Victorian State Budget 2026-2027 Announcement
Yesterday's budget announcement has seen the Victorian Government reinstate $100 million in funding for the family violence sector, but this is not the investment Victorians need. With cost-of-living pressures, inflation, a national housing and homelessness crisis, and unprecedented demand for specialist family violence services, reinstated funding does not keep pace. In real terms, it amounts to a cut.
The Victorian Government has reinstated $100 million in funding for the family violence sector.
But it comes as Victorians face a sharp cost-of-living squeeze, persistent inflation, a national housing and homelessness crisis, and unprecedented demand for specialist family violence services.
Put simply, reinstating $100 million is not new investment. In real terms, it amounts to a cut, leaving the sector unable to keep pace with rising demand. Even before this budget, services warned funding was falling far short—forcing programs to be scaled back and, devastatingly, victim survivors to be turned away.
That is not good enough.
Violence against women, children and diverse communities is a national crisis—and addressing it must be a priority for every state and territory government.
Specialist family violence services are on the front line. Yet year after year, we are expected to do more with less.

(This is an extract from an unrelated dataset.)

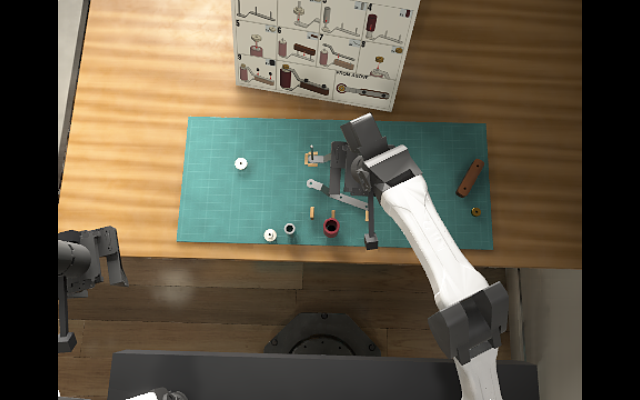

The Centre for Non-Violence supports thousands of people each year, including victim survivors (adults and children) and adults using violence, through evidence-informed programs and services. With over three decades of experience, we deliver tailored supports that we know work. It is devastating that instead of focusing on safety, wellbeing and better outcomes for our community, we are forced to stretch shrinking budgets—often by curbing or cutting programs.
While the budget speaks to community safety and faster responses to youth offending, it overlooks the prevention and early intervention work that specialist family violence services deliver every day. With proper investment, programs like CNV’s Making aMENds model could operate at full capacity. This father-focused program—first funded by the Department of Justice—combines intensive one-to-one therapeutic accountability with group work to help men using violence reflect, take responsibility and understand the impact of their behaviour on children, helping to break cycles of intergenerational trauma. Due to funding shortfalls and rising demand, the program can now offer only the Men’s Behaviour Change group component. This is what underfunding looks like—and services across Victoria are making decisions based on budgets, not on lives.
“If we’re serious about community safety, we must invest in the specialist services that prevent violence and respond early. Without proper funding, programs that work—like CNV’s Making aMENds—are scaled back, and decisions get made based on budgets, not on lives.” – Margaret Augerinos, CEO, Centre for Non-Violence
A woman is killed every week in Australia as a result of family violence. A child is killed every two weeks. Thousands more victim survivors are navigating daily safety within a system that is surviving on little more than a funding lifeline.
Failing to properly fund essential services fails every Victorian experiencing, or at risk of, family violence.